El drama descripto por los lugareños fue constatado por un equipo periodístico de El Tribuno. En kilómetros, el cauce del Teuco se ve prácticamente seco y con pequeños estancamientos más parecidos a madrejones que a un curso tributario del sistema del Bermejo.
Los animales de cría deambulan sedientos en busca de los hilos de agua. Los más débiles sucumben en los barros y los peces agonizan en los discontinuos charcos que la sequía y las bombas de los camiones cisternas borran del lecho.

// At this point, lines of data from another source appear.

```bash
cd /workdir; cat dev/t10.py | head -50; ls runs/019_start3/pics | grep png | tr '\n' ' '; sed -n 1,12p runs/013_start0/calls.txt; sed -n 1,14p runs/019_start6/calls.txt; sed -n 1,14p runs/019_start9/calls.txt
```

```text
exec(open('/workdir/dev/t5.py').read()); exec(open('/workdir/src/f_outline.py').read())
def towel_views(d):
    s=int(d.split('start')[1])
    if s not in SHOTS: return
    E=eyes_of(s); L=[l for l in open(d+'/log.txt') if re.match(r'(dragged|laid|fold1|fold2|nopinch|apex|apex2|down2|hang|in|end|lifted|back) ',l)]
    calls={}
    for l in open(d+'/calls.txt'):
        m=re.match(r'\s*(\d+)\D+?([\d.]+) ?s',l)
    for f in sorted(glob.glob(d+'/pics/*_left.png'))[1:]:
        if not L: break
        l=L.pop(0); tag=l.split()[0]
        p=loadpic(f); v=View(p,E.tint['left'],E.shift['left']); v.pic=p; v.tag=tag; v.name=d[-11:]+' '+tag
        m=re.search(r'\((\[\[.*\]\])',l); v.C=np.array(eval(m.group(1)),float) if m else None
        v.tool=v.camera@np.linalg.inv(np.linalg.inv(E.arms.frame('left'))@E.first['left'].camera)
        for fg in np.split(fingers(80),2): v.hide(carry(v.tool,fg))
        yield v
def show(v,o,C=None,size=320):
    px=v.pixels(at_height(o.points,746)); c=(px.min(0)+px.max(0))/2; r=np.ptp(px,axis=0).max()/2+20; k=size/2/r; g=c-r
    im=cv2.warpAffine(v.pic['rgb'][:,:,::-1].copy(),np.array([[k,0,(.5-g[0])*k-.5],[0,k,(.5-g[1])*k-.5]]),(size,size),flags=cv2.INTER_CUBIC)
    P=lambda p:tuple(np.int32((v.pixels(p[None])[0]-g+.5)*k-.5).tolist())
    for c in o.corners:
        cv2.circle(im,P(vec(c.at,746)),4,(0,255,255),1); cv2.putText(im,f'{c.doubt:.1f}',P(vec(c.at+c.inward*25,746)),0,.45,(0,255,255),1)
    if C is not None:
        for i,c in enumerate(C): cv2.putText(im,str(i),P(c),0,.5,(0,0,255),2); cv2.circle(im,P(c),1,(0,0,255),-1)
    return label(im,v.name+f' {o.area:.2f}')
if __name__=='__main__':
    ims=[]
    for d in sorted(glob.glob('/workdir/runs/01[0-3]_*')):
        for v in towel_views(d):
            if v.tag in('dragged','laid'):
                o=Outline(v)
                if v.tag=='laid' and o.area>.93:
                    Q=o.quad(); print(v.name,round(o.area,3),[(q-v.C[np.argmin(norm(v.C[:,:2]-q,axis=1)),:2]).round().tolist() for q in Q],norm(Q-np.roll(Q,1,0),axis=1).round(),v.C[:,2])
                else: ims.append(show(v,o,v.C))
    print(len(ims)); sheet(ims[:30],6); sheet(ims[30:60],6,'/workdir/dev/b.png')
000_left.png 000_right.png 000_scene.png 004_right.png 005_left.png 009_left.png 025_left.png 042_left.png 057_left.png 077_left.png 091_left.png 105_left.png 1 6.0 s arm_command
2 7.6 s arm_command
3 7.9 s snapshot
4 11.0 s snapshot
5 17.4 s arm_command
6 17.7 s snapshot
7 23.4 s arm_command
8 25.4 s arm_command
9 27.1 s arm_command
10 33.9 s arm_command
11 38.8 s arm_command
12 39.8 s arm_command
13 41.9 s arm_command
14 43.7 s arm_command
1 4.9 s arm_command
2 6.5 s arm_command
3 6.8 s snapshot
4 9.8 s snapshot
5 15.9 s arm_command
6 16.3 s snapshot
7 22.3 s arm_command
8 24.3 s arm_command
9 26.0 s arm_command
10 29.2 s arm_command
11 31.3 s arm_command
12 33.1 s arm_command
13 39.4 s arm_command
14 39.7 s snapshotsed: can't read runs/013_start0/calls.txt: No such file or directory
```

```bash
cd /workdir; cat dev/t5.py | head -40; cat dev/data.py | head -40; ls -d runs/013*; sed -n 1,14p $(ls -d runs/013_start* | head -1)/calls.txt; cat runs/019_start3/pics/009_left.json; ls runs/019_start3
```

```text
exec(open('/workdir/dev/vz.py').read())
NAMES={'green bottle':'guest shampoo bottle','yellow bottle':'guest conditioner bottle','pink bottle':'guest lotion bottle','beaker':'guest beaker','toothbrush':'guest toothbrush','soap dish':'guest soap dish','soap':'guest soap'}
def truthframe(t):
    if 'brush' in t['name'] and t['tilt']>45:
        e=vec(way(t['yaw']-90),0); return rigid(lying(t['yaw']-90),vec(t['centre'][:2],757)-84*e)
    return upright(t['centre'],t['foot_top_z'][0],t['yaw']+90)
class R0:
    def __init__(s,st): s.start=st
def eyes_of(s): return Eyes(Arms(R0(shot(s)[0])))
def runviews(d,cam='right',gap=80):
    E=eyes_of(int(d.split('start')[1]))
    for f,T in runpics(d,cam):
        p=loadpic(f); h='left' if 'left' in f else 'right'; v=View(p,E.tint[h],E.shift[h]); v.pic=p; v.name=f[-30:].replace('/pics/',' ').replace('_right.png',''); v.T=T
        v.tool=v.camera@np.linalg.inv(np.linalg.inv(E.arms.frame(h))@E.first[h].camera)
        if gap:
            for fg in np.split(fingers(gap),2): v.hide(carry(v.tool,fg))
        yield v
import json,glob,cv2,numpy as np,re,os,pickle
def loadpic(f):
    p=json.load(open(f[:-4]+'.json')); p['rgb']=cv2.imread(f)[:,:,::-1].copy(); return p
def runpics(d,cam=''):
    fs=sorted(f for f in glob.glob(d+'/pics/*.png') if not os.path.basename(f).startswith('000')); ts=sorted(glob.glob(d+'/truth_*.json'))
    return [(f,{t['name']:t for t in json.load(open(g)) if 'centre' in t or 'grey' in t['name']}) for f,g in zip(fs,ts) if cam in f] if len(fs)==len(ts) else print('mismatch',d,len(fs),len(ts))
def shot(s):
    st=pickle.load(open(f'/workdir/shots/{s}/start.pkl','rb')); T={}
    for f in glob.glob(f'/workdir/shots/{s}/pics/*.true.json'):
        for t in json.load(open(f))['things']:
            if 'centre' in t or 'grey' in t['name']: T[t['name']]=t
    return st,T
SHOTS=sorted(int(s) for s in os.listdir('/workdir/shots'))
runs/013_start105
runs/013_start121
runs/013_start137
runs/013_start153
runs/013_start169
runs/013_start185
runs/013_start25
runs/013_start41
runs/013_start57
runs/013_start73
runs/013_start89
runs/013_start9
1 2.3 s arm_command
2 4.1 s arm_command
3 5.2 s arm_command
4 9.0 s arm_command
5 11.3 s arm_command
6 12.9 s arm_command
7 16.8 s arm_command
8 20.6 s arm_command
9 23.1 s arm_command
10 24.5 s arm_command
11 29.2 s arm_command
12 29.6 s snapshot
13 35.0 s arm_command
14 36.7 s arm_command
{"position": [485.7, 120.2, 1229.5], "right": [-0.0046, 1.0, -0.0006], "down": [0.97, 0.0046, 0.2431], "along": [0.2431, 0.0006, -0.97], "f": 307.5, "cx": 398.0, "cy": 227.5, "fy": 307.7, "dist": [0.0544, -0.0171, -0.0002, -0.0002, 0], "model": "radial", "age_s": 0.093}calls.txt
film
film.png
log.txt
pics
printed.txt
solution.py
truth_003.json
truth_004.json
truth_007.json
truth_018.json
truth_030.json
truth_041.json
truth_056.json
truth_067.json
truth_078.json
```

Sara Sardina, una docente de educación artística, recorre a diario la ruta provincial 13. Desde hace 16 años va desde Rivadavia Banda Sur hacia localidades y parajes como La Unión, Santa Rosa y El Pato. La maestra sufre una hernia de disco que atribuye a las pésimas condiciones del camino y a las bruscas maniobras que debe hacer con su motocicleta para evitar caídas y lesiones.
Sin pavimentación
Durante años, Sara anheló una ruta pavimentada. No obstante, con los primeros $63 millones que se volcarán allí eso no está previsto. La Provincia contrató a Vicente Moncho Construcciones solo para hacer obras básicas (alteos con ripio) y obras de arte menores (alcantarillado).
La maestra rural comentó que en el puesto San Ramón, a 16 kilómetros de Rivadavia, vive su padre, Carlos César Sardina, de 49 años, junto a otros familiares. Ellos también padecen el vaciamiento del Teuco.
"Uno ve los camiones que van y vuelven. El río prácticamente está seco. Ahora hay un poco alivio porque hace unos días llovió, pero no es suficiente", dijo Sara.
El reclamo de los pobladores
Elpidio Díaz
PUESTERO DE ESQUINA GRANDE
“Mi hijo cumplirá dos años el 14 de noviembre y no sé que nos espera si no paran este grave desastre. Por el vaciamiento del río Teuco ya perdí cerca de 30 chivos y 20 ovejas”.
Lucas Correa
PUESTERO DE PALO COLORADO
“Para los que habitamos en sus orillas, el río Teuco es nuestra fuente vida. Con el agua del río sobreviven nuestros animales vacunos y caprinos que ahora se empantanan y mueren. La empresa debe hacer pozos”.